Green chemistry, an effective and sustainable alternative for water treatment in industry

The regulations governing the use of chemicals in industry are changing fast, particularly when it comes to water treatment, a crucial issue in a context of water stress and deterioration in the quality of water resources. Between progressive bans and a precautionary principle applied a priori manufacturers need to find alternative solutions that are safe, equivalent and capable of supporting their ecological transition, while ensuring regulatory certainty. The aim is to to reduce or even eliminate the use of conventional chemicals. This is the role of green chemistry, the first applications of which are already available.

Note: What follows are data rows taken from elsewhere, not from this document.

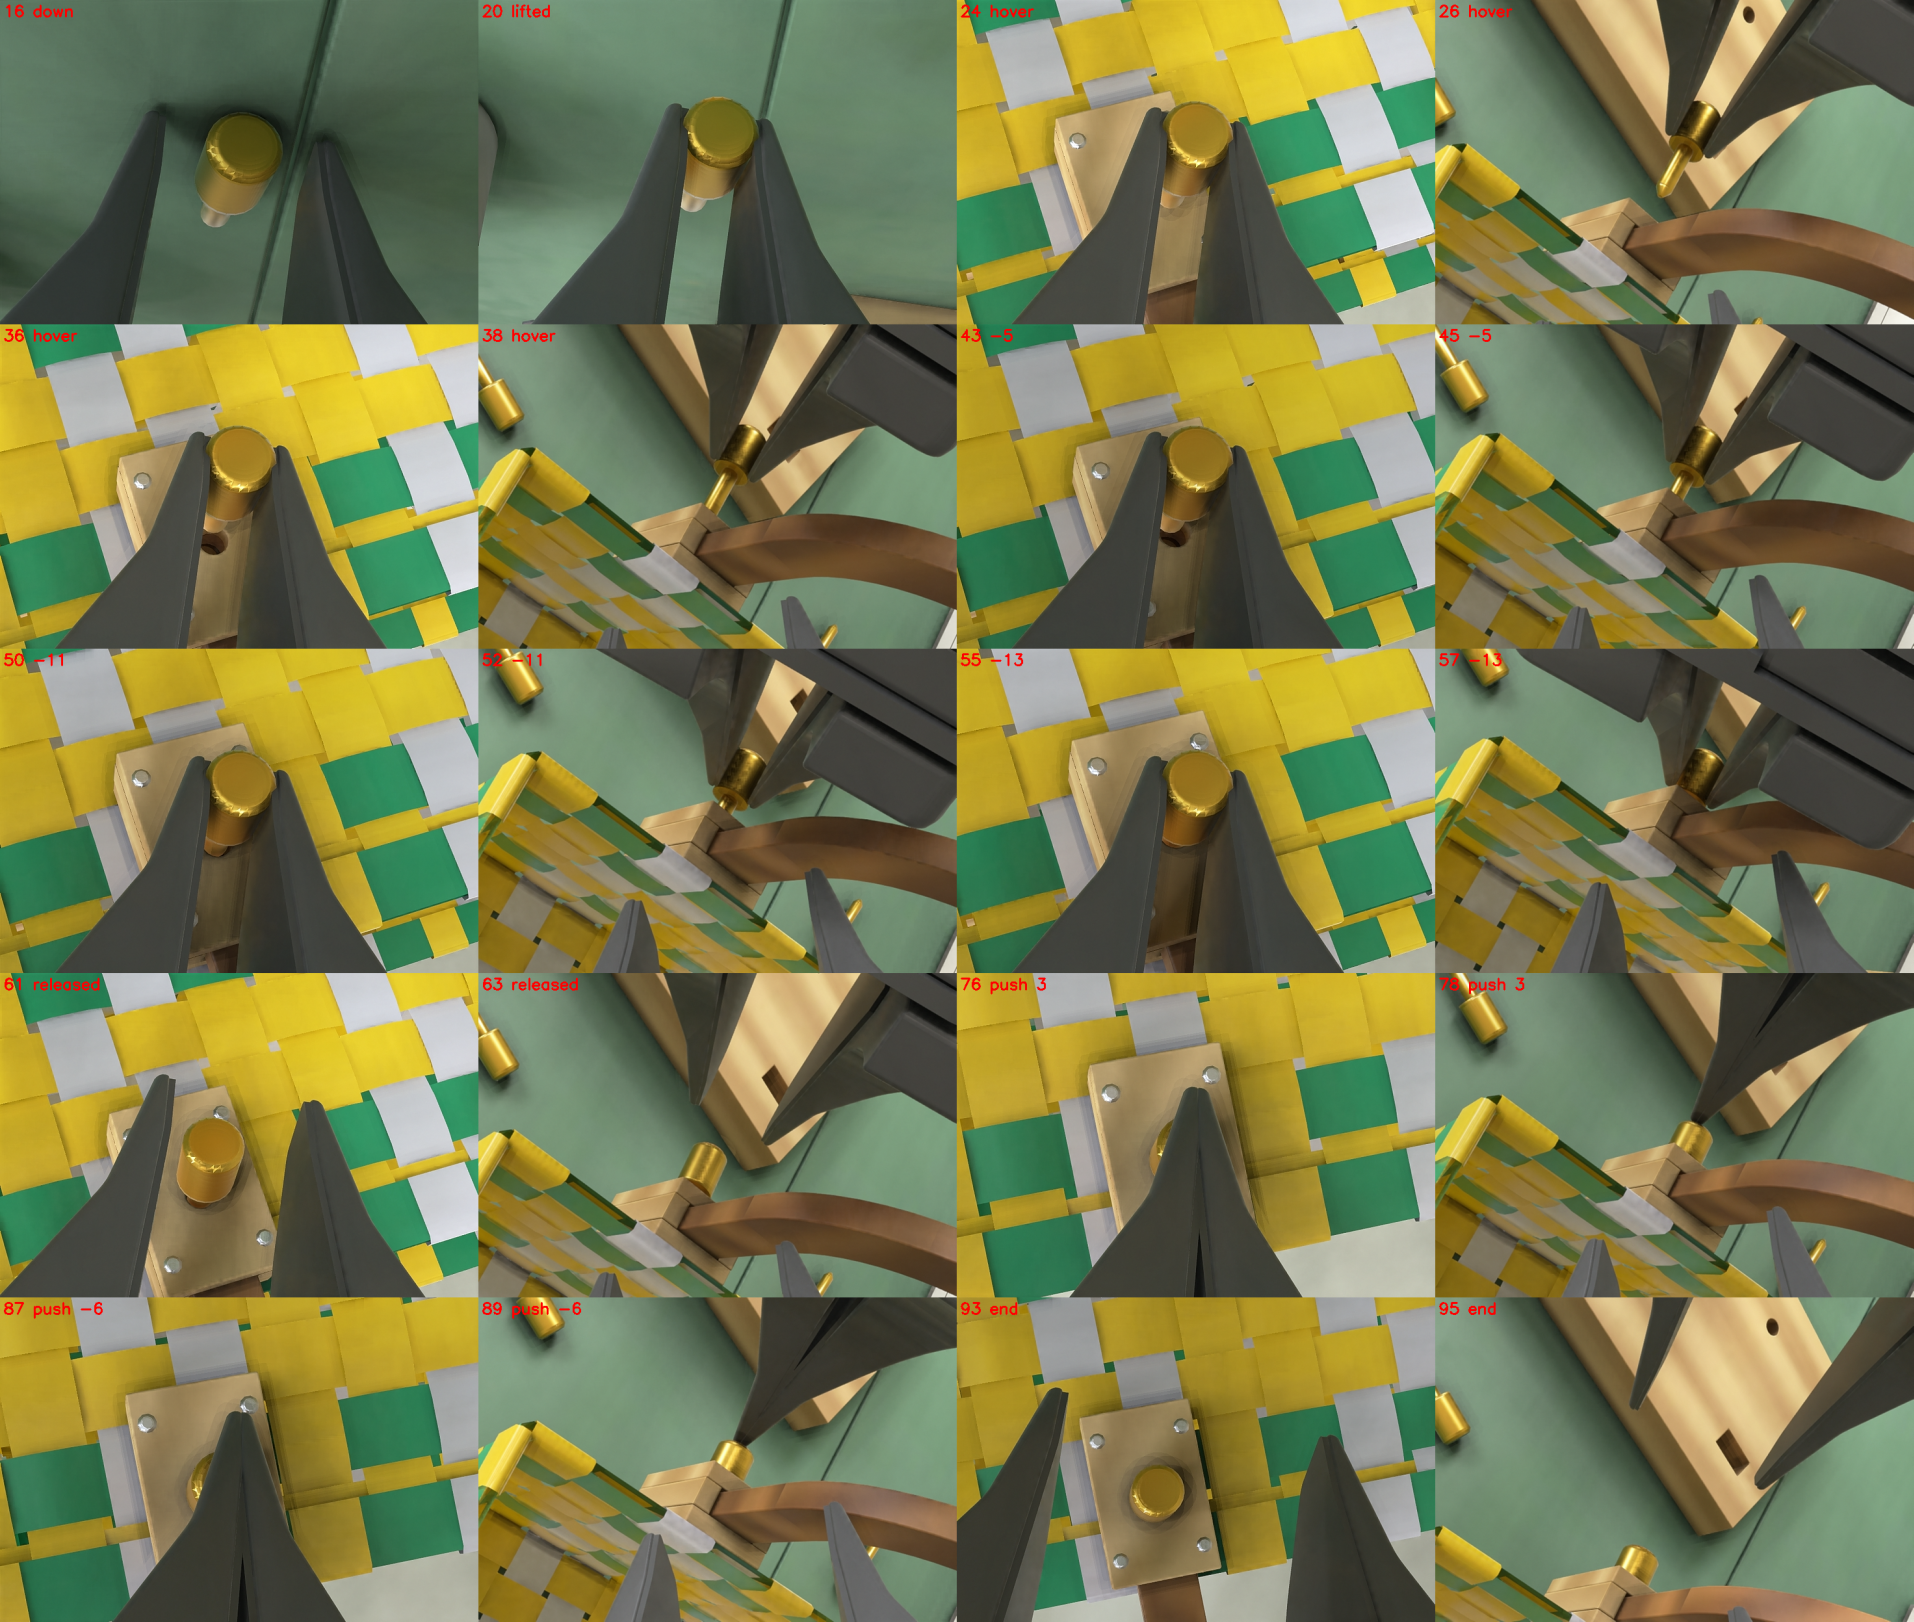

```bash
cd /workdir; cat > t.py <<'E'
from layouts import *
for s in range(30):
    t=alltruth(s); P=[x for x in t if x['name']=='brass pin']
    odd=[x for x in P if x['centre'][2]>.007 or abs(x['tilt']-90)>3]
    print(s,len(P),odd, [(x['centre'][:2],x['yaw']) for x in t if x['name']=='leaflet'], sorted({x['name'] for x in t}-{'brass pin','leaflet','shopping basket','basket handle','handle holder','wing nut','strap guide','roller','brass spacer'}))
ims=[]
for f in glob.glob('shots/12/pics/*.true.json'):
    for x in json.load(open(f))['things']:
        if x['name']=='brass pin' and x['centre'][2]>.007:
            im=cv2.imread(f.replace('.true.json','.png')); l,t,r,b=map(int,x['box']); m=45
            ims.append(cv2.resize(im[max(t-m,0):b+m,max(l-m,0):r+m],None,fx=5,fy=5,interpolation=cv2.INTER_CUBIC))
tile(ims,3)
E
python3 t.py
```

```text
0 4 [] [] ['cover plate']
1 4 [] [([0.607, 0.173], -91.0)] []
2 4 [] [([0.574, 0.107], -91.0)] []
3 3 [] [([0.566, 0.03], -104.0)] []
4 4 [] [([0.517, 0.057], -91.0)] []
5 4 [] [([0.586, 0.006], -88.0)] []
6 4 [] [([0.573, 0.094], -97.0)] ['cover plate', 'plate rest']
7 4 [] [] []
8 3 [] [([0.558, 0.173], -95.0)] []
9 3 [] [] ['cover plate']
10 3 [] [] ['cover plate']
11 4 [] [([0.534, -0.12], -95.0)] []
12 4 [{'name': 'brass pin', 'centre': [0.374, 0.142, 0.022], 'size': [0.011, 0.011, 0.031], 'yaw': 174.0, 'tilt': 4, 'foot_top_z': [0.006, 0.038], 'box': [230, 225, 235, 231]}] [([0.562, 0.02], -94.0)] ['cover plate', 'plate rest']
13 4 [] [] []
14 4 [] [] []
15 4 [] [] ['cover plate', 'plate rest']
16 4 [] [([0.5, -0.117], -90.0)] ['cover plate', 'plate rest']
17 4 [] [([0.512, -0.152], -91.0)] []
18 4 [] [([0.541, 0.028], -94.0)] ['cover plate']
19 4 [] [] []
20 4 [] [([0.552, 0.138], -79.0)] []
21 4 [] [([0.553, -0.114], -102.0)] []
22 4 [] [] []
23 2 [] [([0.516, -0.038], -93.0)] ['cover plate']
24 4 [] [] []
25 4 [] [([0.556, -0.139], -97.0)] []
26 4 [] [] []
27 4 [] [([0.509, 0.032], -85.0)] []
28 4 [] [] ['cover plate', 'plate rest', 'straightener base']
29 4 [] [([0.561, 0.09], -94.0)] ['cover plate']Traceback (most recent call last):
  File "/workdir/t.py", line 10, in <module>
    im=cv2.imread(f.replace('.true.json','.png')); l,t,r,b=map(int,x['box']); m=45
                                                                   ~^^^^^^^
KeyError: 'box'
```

Although many innovative and alternative solutions are emerging to limit the use of chemicals, controlling microbial load and COD often involves the use of biocides. Sodium bromide was one of the biocides frequently used by industry, but it was classified as a category 2 CMR (carcinogenic, mutagenic and reprotoxic) in 2022. Its use must now be the subject of a documented assessment with a view to its replacement, in order to limit the risks, within the meaning of the Labour Code.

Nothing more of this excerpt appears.